You start to become silent about who you are when people start telling you who you are.

I remember as a child coming early to mass and watching the older ladies in the church quietly kneeling before the Virgin Mary. They would light candles and hold their rosary beads. I just assumed this was what you did when you passed a certain age. You wore matching pant suits, made casseroles with cornflakes on top and came early to mass to pray to Mary.

My grandmother did not grow up Catholic. She married into the church. Of course she had to become Catholic to be married, but she loved him more than herself and did whatever she needed to marry the love her life. Now, my great-grandmother, she was Catholic. I am pretty sure she was born Catholic. She prayed to all the saints and our baptisms were the most joyous days of her life. That and the church spaghetti dinners. She had statues of Mary all over her home. On her windowsill in the kitchen, next to her bed, and randomly you could find the Virgin herself staring you down. You were always being watched, so no taking an extra cookie!

I didn’t think it was shameful to be who I was, until someone told me it was.

Admittedly I walked away from the Catholic church after years of people telling me I would not find Jesus there. I was told I would never be fully Christian until I was baptized again, but this time into the evangelical church. I was told that only then, would I fully understand the voice of God.

I think when we start denying who we are for the church, we lose God altogether.

Two years ago, I lay next to my teenaged daughter as she slept. I watched her chest rise and fall, weeping that God would heal us all. She was expecting a child she did not choose and each night we prayed she would wake with the sun.

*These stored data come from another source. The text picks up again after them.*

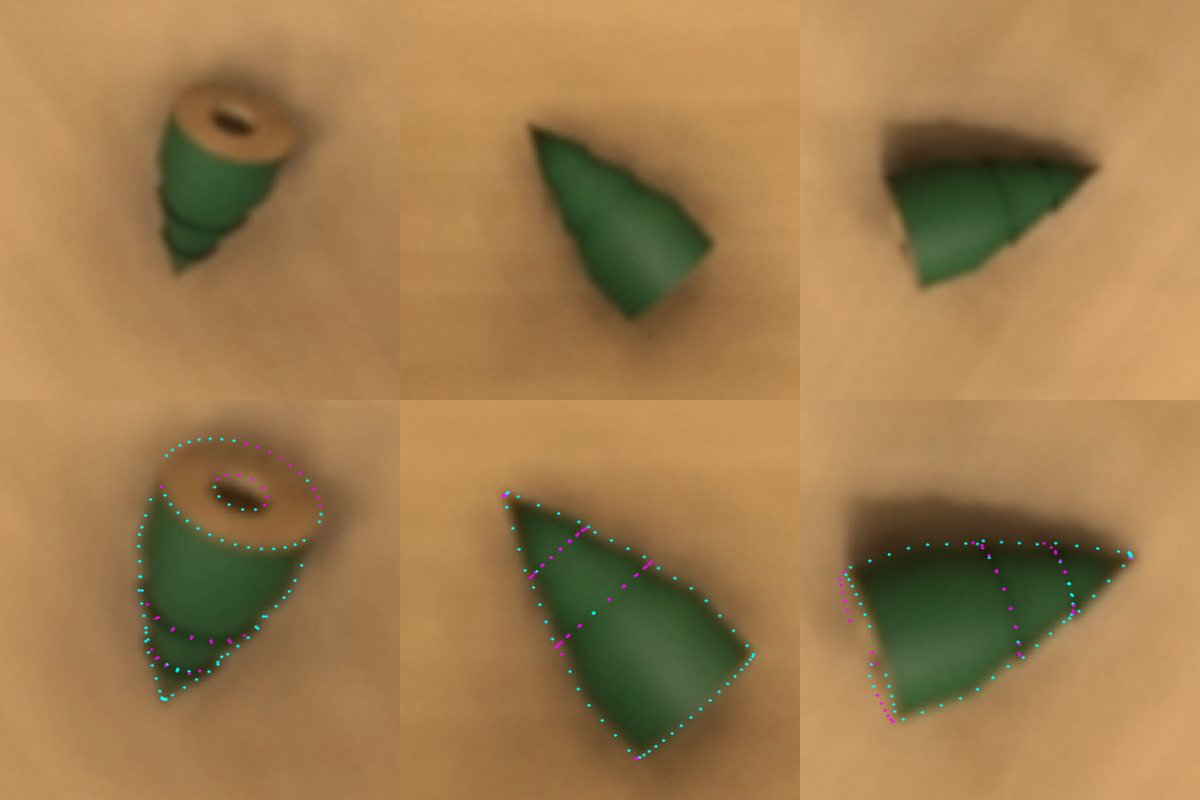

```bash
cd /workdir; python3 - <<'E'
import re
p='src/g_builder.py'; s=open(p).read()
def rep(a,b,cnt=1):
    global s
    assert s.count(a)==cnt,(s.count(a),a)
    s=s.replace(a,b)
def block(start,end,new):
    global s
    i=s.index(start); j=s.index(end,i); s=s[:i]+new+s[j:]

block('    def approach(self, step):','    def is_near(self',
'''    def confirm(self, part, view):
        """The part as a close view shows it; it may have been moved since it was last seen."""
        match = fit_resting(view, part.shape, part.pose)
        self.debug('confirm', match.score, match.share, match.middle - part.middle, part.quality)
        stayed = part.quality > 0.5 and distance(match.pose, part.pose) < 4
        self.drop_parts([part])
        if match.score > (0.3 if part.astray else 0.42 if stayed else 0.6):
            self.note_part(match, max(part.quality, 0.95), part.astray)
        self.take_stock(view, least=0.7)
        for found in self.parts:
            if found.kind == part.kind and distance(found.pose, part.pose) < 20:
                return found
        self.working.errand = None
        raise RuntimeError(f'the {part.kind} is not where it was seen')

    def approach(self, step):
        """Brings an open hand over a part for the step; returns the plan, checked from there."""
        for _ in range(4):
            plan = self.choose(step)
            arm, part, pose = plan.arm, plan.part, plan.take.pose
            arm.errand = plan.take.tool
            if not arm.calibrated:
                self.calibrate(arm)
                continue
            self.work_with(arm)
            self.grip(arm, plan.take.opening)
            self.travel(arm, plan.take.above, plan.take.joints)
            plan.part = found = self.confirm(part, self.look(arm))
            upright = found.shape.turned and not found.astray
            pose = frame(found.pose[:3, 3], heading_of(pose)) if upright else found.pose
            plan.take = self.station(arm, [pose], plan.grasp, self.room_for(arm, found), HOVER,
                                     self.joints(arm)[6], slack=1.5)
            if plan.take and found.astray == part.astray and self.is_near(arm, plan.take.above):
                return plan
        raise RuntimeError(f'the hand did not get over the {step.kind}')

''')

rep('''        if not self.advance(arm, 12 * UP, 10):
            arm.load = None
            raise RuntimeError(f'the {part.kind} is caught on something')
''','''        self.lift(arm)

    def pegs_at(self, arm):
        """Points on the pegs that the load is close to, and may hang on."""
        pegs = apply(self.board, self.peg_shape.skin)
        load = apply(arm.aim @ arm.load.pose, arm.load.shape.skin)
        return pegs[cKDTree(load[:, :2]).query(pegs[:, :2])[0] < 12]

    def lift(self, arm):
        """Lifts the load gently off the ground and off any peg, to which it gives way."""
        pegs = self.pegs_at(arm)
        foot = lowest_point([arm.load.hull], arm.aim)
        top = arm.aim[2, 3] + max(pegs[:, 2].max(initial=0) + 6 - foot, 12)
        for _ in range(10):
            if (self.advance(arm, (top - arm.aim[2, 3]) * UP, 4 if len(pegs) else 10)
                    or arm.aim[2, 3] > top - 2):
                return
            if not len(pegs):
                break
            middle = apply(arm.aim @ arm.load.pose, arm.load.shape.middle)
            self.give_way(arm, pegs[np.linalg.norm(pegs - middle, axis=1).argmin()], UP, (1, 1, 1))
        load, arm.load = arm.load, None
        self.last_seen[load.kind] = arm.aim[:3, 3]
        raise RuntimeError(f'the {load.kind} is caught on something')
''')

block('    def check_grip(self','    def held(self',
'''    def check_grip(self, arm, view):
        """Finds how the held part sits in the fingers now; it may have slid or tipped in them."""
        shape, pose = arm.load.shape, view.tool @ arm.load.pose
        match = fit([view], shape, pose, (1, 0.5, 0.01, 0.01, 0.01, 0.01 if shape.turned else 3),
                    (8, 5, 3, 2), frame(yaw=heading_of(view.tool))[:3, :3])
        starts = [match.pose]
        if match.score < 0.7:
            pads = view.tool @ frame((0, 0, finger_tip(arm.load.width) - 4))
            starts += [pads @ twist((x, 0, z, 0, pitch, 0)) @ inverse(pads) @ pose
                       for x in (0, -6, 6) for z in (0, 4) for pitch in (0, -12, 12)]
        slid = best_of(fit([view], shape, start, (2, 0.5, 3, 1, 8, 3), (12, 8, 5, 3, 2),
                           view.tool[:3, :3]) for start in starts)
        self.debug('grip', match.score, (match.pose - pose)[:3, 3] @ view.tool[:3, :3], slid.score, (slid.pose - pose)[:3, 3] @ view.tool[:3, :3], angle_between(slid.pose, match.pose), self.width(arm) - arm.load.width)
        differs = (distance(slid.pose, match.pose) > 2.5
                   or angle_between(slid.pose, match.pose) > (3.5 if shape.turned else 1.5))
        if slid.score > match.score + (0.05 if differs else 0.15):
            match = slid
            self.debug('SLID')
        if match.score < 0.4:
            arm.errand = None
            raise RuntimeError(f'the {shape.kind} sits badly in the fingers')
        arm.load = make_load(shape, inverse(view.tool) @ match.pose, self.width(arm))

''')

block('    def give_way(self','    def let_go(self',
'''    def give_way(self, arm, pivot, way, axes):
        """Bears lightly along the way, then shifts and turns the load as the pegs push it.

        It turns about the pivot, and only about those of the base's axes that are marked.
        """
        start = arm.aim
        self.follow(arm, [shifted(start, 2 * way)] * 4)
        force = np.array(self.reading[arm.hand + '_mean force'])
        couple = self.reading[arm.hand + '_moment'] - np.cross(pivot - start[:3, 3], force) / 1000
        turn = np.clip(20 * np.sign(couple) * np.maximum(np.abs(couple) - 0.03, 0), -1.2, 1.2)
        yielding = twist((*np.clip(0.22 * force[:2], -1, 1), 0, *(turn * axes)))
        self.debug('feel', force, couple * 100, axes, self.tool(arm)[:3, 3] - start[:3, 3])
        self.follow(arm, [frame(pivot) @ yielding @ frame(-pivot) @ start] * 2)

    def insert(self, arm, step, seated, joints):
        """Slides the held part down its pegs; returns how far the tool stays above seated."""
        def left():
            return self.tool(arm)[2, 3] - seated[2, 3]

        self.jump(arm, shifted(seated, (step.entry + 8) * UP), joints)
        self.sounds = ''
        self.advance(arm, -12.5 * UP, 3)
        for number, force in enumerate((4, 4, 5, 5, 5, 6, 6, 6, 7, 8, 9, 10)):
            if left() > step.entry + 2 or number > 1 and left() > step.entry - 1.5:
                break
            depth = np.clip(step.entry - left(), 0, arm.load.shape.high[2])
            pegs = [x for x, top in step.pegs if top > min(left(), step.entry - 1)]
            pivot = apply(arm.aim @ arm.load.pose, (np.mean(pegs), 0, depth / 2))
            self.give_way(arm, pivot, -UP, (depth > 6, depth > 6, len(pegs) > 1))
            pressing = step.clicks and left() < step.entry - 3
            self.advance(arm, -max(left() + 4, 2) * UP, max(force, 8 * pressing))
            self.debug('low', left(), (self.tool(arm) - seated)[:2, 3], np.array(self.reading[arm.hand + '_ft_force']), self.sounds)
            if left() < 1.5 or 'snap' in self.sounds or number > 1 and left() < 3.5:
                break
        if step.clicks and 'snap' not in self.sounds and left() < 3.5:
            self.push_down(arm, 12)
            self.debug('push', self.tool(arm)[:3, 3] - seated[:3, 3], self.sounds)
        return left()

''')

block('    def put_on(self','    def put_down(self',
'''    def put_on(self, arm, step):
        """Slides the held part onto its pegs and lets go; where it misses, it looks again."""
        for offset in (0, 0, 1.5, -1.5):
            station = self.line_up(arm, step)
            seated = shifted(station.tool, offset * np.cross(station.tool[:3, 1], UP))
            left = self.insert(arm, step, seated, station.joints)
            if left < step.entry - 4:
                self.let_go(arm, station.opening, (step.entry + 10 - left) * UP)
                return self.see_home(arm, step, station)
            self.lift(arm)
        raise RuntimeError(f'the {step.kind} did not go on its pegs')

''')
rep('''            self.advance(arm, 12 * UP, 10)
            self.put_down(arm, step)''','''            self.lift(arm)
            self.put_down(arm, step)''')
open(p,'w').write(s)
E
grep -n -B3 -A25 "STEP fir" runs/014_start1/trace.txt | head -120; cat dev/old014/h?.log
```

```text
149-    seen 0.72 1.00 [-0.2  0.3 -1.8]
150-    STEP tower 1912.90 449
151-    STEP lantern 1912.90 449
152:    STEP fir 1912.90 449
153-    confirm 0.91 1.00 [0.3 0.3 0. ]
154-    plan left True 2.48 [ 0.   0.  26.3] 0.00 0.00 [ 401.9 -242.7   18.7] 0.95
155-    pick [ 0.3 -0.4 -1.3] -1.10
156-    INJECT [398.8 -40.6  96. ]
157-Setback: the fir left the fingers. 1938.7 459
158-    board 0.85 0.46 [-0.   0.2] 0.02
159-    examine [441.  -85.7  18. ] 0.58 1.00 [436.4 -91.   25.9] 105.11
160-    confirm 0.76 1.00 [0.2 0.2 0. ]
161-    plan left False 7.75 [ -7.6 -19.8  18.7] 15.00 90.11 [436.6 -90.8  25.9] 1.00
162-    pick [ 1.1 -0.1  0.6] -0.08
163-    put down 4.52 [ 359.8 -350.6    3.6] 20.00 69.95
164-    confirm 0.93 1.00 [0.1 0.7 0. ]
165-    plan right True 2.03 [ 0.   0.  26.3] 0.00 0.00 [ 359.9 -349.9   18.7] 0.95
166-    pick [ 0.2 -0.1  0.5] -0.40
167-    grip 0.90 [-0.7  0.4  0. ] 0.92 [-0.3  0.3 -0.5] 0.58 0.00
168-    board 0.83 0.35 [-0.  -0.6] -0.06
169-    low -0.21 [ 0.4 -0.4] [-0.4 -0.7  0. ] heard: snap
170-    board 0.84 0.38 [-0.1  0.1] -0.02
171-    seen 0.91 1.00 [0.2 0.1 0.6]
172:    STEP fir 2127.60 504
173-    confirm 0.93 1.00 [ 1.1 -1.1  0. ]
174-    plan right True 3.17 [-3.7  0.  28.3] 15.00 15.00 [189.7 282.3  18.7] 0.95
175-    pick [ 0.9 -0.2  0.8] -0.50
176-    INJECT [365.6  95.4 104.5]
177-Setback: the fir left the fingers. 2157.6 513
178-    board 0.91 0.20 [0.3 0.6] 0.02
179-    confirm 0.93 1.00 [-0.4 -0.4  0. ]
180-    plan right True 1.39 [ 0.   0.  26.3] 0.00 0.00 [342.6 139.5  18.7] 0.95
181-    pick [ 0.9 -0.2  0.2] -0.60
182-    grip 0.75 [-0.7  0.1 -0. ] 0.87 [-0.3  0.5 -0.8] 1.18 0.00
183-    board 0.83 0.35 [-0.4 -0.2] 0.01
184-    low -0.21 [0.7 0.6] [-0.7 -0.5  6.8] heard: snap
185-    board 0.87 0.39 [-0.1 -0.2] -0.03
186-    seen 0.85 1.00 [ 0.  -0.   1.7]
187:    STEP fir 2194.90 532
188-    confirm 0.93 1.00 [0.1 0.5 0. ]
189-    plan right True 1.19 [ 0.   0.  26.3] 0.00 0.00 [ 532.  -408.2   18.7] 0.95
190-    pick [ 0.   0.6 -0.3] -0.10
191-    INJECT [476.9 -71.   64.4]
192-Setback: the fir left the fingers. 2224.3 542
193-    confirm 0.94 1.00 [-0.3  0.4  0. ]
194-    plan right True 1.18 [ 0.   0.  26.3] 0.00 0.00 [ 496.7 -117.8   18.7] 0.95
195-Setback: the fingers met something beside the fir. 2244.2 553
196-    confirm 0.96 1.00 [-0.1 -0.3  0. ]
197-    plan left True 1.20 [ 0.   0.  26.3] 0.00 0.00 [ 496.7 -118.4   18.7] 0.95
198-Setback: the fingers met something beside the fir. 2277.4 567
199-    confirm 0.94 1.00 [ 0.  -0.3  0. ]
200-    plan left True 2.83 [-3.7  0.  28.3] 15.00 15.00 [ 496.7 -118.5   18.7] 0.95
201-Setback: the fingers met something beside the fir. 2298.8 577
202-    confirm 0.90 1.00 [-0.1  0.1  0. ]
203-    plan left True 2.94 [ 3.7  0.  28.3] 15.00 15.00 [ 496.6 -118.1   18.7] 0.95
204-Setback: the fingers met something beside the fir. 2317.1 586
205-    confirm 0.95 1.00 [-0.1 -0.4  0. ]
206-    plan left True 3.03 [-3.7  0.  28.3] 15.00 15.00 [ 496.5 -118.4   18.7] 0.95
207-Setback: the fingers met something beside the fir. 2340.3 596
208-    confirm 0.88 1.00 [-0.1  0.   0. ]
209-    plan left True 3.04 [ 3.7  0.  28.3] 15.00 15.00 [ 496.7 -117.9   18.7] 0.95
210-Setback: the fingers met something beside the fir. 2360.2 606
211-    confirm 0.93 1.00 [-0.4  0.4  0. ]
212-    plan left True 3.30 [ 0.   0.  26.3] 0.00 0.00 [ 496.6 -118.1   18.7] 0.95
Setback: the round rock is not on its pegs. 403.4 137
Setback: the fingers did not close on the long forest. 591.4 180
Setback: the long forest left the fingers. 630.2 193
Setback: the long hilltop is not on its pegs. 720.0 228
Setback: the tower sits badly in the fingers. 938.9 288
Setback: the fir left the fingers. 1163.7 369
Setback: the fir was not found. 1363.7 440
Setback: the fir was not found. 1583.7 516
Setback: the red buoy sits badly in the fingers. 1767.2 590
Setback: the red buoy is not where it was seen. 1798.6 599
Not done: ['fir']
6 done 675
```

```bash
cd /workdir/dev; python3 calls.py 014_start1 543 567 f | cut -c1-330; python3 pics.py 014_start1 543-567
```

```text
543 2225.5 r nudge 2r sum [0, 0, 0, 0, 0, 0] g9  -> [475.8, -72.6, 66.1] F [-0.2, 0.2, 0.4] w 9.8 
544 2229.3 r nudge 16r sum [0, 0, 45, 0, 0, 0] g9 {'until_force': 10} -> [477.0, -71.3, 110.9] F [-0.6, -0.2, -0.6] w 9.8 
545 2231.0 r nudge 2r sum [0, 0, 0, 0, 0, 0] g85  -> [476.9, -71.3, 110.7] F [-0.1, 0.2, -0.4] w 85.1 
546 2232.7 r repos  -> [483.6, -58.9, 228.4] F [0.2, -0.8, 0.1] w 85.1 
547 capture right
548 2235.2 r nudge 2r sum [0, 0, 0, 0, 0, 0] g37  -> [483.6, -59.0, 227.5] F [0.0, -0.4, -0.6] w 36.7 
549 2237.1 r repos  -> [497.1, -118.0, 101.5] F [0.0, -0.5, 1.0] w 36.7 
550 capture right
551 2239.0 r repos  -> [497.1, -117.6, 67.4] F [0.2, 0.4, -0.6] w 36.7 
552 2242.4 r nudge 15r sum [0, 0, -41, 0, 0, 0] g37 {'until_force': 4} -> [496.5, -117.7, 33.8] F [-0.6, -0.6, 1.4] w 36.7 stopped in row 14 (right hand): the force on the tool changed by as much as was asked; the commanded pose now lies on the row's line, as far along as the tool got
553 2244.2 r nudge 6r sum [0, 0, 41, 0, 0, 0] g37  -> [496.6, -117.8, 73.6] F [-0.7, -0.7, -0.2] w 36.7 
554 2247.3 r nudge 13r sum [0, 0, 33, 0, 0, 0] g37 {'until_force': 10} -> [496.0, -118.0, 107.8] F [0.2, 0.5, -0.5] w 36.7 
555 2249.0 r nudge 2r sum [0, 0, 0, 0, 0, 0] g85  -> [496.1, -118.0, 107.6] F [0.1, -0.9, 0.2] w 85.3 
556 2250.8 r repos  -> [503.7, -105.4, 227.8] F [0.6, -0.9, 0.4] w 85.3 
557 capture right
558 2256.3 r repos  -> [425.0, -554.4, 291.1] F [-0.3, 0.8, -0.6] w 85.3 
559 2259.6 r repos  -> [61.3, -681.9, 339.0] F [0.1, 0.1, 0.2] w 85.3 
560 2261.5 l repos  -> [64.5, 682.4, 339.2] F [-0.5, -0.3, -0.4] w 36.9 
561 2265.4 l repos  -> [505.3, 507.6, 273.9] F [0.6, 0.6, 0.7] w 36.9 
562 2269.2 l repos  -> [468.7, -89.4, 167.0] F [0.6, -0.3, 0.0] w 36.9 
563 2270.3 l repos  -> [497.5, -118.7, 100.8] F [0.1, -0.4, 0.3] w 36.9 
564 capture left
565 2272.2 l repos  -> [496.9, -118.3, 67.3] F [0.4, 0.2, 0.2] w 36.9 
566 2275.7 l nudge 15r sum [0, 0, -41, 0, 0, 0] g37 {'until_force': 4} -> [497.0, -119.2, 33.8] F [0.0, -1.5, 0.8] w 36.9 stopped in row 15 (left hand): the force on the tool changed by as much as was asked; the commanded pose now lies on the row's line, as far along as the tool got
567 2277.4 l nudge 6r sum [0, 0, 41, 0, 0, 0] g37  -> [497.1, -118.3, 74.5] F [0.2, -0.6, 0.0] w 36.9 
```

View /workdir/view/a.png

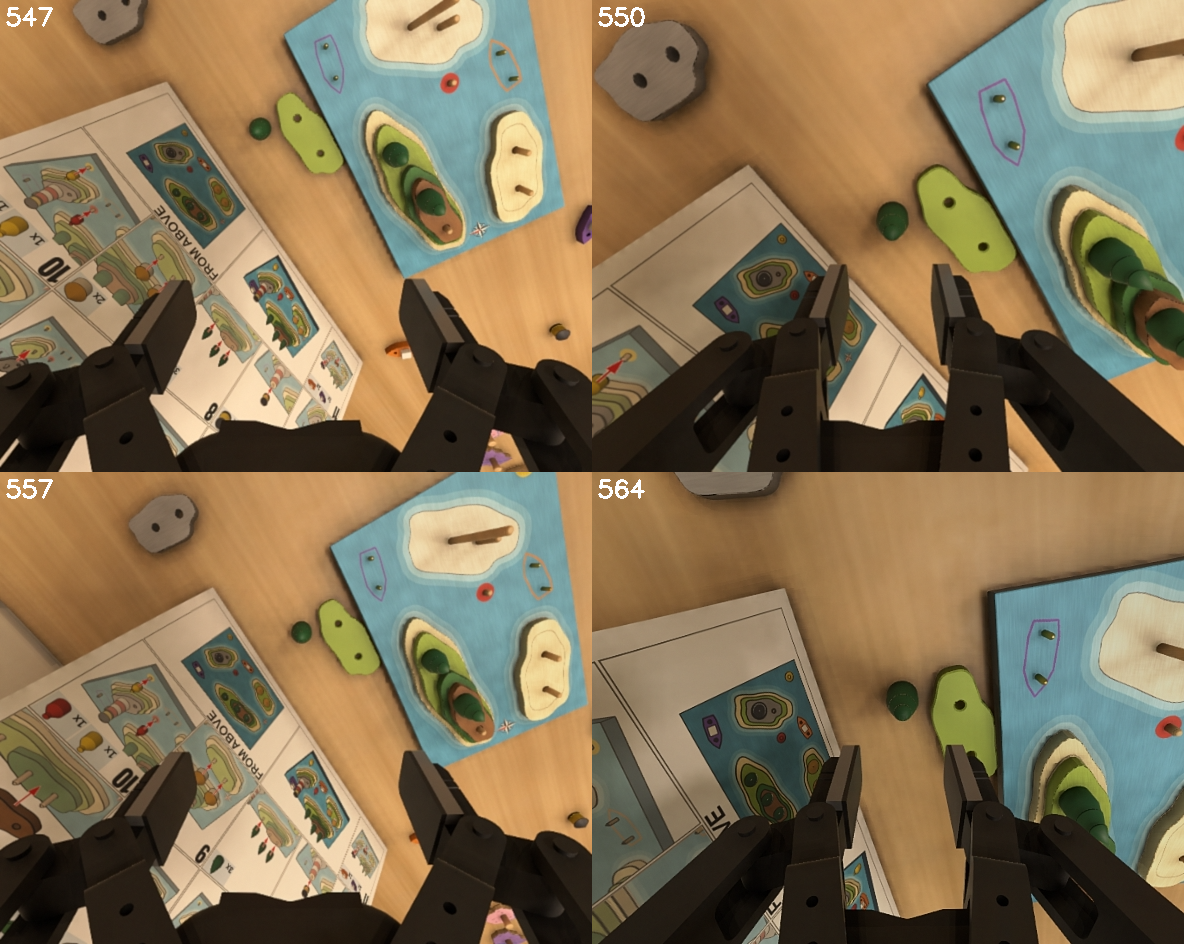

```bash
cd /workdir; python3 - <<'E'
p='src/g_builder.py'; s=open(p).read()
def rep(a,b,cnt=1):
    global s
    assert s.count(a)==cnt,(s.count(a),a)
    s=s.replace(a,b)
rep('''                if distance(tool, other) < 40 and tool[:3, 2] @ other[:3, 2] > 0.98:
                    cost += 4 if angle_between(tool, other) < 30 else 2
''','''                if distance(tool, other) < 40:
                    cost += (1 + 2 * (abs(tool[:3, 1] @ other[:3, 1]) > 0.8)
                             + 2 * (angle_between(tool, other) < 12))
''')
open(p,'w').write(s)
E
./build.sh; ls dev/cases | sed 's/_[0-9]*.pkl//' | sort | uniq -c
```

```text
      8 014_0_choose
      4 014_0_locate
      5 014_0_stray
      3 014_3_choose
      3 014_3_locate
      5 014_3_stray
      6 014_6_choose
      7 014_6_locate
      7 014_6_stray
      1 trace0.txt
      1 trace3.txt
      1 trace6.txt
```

Andrew Peterson has a song on his album “Behold the Lamb of God” called Labor of Love that I listened to night after night that December, two years ago.

It was not a silent night
There was blood on the ground
You could hear a woman cry
In the alleyways that night
On the streets of David’s town
And the stable was not clean
And the cobblestones were cold
And little Mary full of grace
With the tears upon her face
Had no mother’s hand to hold
It was a labor of pain
It was a cold sky above
But for the girl on the ground in the dark
With every beat of her beautiful heart
It was a labor of love

The women I watched years ago kneel before the statue of Mary, clutching their rosaries in my Catholic church, were never doing anything wrong. They were teaching me. There is more to the story. They knew what it meant to lose a child. To have great suffering. To hear the cries only a mother could know.

I want to hear the voices of women who have sacrificed and suffered. The woman—a child—who carried the Son of God. She lay alone, without her mother, bloodied and torn apart, so we may one day believe.

These voices are teaching me to connect, to listen, to understand that in order to see the face of God, I must also see the face of Mary.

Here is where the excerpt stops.